Therefore, he said: “It’s important for advisors to remind clients that their financial lives and financial goals are not broken up into four-year terms like the presidency. Their financial goals have time horizons that may last 10, 20, 30, maybe even 40 years and could span several presidencies.”

He provided one more important warning: “While we all have our own party affiliations, we shouldn’t let our political leanings or the partisan fervor that inevitably exists during an election year dictate how we plan. To put it more simply: Our financial plans should be bipartisan in nature.”

Solita Marcelli, Chief Investment Officer Americas, UBS Global Wealth Management

Solita Marcelli, Chief Investment Officer Americas, UBS Global Wealth Management
Solita Marcelli, Chief Investment Officer Americas, UBS Global Wealth Management

“GDP growth over the years has been basically the same under a Republican or Democratic president,” according to Marcelli.

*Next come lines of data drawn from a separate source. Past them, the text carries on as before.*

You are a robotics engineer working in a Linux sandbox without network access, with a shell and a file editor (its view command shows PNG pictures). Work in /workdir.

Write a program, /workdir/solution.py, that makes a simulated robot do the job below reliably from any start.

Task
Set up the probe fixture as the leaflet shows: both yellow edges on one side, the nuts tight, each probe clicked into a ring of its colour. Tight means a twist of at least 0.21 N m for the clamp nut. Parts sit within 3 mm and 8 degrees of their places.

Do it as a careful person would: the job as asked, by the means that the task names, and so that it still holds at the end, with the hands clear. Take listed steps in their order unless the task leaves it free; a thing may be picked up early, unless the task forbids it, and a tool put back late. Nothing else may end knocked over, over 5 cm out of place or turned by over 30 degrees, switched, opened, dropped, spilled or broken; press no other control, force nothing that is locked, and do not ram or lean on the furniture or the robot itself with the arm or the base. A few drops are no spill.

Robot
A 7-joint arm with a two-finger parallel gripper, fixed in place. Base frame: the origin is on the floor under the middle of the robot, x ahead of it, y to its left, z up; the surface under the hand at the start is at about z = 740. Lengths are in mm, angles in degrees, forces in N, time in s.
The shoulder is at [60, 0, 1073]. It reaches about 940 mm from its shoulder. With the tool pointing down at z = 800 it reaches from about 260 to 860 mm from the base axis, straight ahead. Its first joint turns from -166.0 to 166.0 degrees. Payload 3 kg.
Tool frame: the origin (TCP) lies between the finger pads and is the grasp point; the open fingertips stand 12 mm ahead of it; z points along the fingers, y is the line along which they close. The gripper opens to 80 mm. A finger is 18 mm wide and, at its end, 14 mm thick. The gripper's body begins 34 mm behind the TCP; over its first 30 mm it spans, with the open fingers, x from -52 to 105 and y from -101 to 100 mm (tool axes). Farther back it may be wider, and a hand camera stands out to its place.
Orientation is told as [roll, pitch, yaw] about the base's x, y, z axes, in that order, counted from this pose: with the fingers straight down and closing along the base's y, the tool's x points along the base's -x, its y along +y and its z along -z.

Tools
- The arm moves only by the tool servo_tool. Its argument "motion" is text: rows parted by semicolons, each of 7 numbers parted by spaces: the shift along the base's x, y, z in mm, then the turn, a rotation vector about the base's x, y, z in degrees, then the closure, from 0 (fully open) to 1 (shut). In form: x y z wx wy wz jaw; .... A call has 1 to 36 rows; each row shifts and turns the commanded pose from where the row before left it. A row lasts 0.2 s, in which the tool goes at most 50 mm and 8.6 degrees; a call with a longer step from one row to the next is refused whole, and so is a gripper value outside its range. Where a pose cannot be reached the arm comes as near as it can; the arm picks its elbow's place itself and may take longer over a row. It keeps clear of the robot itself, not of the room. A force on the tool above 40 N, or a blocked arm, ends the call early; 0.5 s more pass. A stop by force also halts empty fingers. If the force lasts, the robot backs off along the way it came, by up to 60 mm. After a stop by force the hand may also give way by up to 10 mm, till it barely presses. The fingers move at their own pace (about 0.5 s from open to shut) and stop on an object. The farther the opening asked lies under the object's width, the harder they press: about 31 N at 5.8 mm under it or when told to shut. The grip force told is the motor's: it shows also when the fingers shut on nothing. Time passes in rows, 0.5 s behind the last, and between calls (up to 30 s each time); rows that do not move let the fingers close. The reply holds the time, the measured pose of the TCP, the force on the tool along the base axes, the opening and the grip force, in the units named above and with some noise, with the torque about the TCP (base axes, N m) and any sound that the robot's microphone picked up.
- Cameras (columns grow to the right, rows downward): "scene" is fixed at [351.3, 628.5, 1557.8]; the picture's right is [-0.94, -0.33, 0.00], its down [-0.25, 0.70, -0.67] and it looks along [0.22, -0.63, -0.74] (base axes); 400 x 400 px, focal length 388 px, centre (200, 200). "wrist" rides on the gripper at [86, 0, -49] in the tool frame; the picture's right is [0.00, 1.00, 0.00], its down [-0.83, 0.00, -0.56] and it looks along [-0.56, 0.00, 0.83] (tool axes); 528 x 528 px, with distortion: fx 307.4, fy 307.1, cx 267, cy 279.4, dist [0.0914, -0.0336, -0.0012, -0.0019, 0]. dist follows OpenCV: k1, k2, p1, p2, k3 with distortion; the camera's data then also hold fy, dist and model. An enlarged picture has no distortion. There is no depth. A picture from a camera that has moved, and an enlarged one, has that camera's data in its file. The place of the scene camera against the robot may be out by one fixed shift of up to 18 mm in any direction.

“The trends in broad market performance are equally unconvincing,” she said. “While politics certainly have an influence, they are not the main driver of the economy or investments, in our view.”

However, she said: “There are conclusions we can draw from the possible outcomes.” For example, “we can say with a high level of certainty based on who wins the presidential election alone” how regulation and foreign policy will be impacted.

“Biden would generally represent a continuation of the status quo here – which favors a still-hardline stance on China, but with a focus on multilateralism and strategic alliances,” she said. But, if Trump wins, “foreign policy should almost certainly return as a greater headwind and source of market volatility.”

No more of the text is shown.